Makanlah mereka di warung bubur dekat asrama. Karena memang niat awal Deva untuk menggebet malaikat tersayang kita, Deva selalu menempel ke Vebby. Dari jalan bareng sebelah-sebelahan, duduk berdampingan, pesan makanan disama-samain, dan lain sebagainya. Tiga orang sisanya menjalani hari tanpa beban. Dan Vebby kegirangan.

Tidak baik kalau setelah makan bermalas-malasan. Jadi mereka pergi ke taman komplek untuk membakar sebagian kalori sambil melihat pemandangan hingga matahari cukup tinggi.

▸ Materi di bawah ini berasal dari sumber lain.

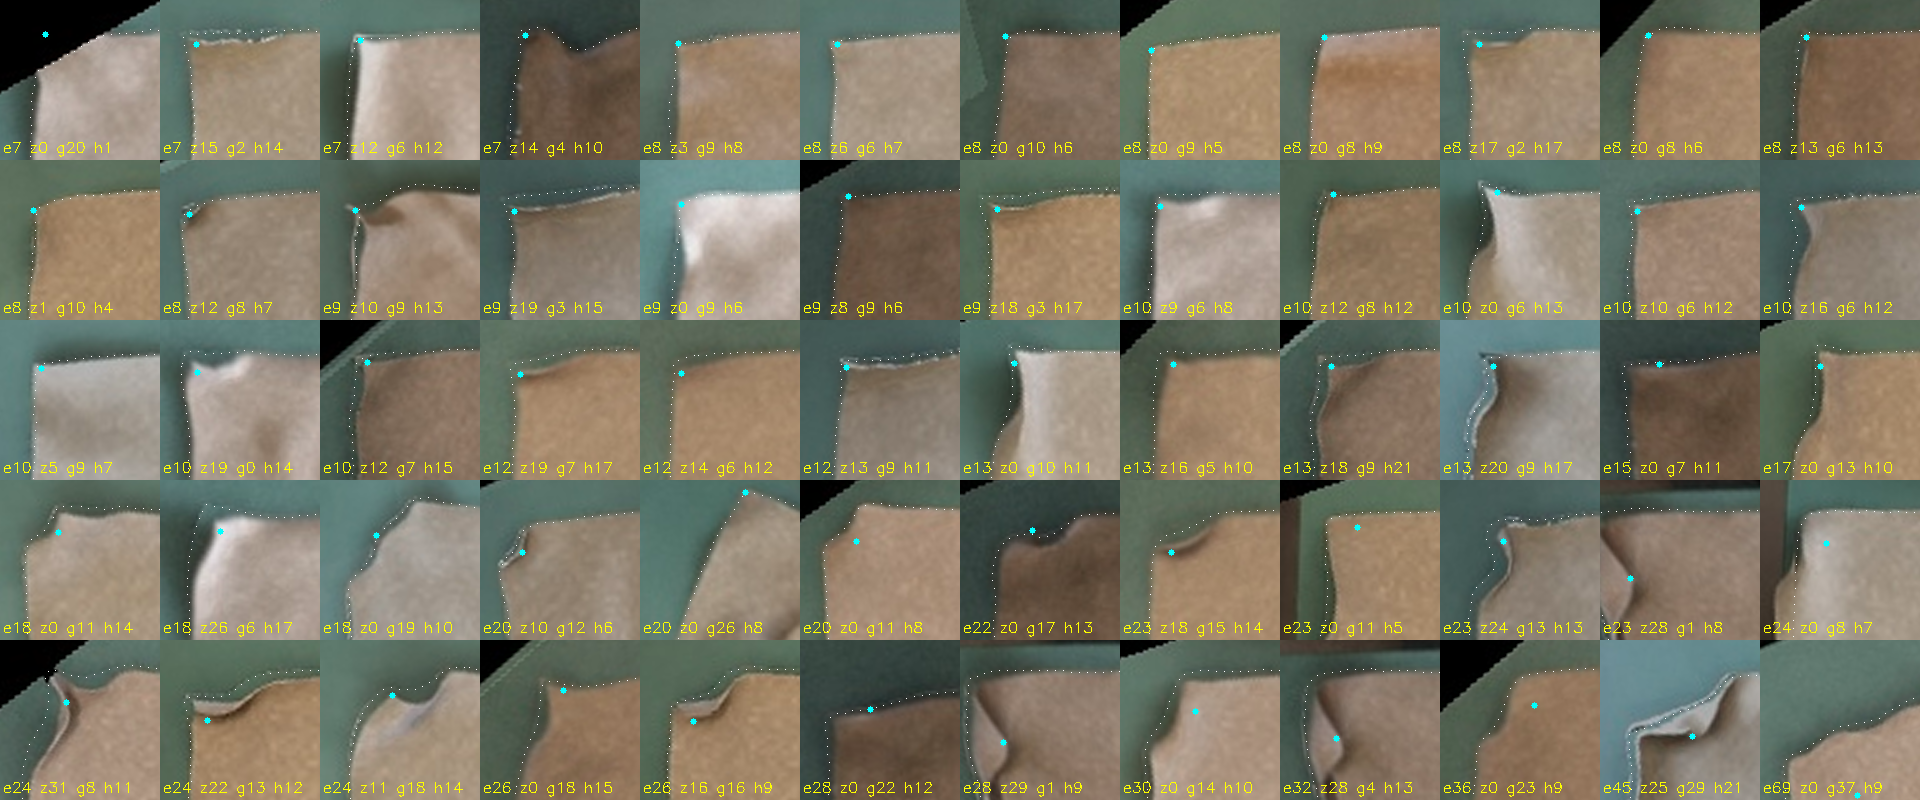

Karena tidak ada agenda setelah dari taman, mereka memutuskan untuk berfoya-foya dengan pergi ke bioskop. Hitung-hitung membantu Deva dan Vebby saling kenal satu sama lain.

***

"Nonton apa ini maunya?" William selaku yang paling normal di grup ini meminta pendapat.

"DILAN 1990." Jawab Siska pede.

"Udah gak tayang." Potong William cepat.

"Azab Perusak Hubungan Orang 2 aja." Vebby merekomendasikan film lokal.

"O yaudah itu aja. Film religi kan?" William mengiyakan.

Sepakatlah mereka bertiga untuk menonton Film azab itu.

Si upin ipin yang baru bergabung dengan senang hati mengiyakan walaupun tidak ditanya pendapatnya lebih dulu. Tiga anak ini memang kurang ajar sekali.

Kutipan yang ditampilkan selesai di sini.